Лис сказал, написал они будут около двух. Но в два они не пришли. Не пришли и в три, и в четыре, так что я даже стал волноваться. Мне представлялось, как эти бородачи сходят со своего поезда из Козельска или откуда там они едут и тут же попадают в лапы мошенников-таксистов, которые везут их якобы бесплатно кататься по Городу, но увозят в лес, где грабят и оставляют связанными под сосной. Или братья садятся в метро и ездят по кольцевой, не понимая, когда приедут на конечную станцию. Или ещё что-нибудь. Раньше я никогда не беспокоился о незнакомых людях, но теперь эти неизвестные братья не давали мне покоя. Я каждые пятнадцать минут подходил к окну и смотрел на извилистую дорогу между гаражами. Я почему-то был уверен, что сразу узнаю их.

 

Бородатым оказался только один из них. Младший, как я потом узнал. Они пришли в шесть, протянув мне через порог большой пакет яблок и сразу наполнив мою пугливую, не привыкшую к посетителям прихожую светом и деловитыми движениями. Аккуратно расставили свои одинаковые, похожие на военные, ботинки вдоль стены и вежливо застыли в ожидании приглашения.

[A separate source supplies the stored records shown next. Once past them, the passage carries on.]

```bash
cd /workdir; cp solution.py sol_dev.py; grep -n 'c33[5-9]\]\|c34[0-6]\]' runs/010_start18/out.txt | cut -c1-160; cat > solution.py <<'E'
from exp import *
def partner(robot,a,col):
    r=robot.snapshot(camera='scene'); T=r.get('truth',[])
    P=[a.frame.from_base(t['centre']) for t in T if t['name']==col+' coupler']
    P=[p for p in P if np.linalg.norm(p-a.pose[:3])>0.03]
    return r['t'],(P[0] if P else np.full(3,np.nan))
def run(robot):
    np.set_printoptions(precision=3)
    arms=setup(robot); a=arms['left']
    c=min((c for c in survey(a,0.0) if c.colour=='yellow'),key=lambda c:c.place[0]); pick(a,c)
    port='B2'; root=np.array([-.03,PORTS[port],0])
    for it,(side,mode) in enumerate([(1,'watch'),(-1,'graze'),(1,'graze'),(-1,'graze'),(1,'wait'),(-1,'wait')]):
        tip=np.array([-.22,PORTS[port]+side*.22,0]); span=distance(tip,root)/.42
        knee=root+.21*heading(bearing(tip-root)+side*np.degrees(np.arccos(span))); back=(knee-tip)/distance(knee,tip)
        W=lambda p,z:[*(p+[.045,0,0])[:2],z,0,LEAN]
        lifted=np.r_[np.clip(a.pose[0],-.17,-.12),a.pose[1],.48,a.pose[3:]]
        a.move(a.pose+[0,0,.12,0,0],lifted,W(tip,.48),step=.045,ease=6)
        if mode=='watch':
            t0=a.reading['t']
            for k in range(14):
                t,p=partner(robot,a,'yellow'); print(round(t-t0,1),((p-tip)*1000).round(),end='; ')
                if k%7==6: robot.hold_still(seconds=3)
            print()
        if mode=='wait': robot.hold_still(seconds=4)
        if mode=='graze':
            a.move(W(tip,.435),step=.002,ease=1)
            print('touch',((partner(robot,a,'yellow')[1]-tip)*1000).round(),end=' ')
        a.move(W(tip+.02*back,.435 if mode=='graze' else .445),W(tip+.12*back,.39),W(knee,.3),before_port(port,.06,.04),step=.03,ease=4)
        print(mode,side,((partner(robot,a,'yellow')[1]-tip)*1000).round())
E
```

— Пойдёмте. Чаю попьём. Холодно сегодня. — бормотал я, в то время как один из братьев (средний, как я узнал позже) кивнув, словно только и ждал сигнала, вытащил из рюкзака помятую пачку печенья с довольным видом фокусника, выудившего зайца из шляпы, и братья расселись по кухне. Жалея, что ничего не приготовил, я достал всё, что было: хлеб, сыр, консервы, шоколад. Достал из шкафа фарфоровый чайник, в котором последний раз заваривал чай, когда жил с родителями (для меня одного он был слишком большой и красивый), заварил чай и разлил его по кружкам. Все кружки были большие, разные и совсем не подходящие к парадному чайнику в мелкий синий цветочек, отчего чаепитие становилось праздничным и душевным одновременно. Так мы с родителями пили чай вечерами, когда за окном уже темнело, но спать ещё было рано. Когда было тепло — выбирались на балкон и сидели там с кружками в руках…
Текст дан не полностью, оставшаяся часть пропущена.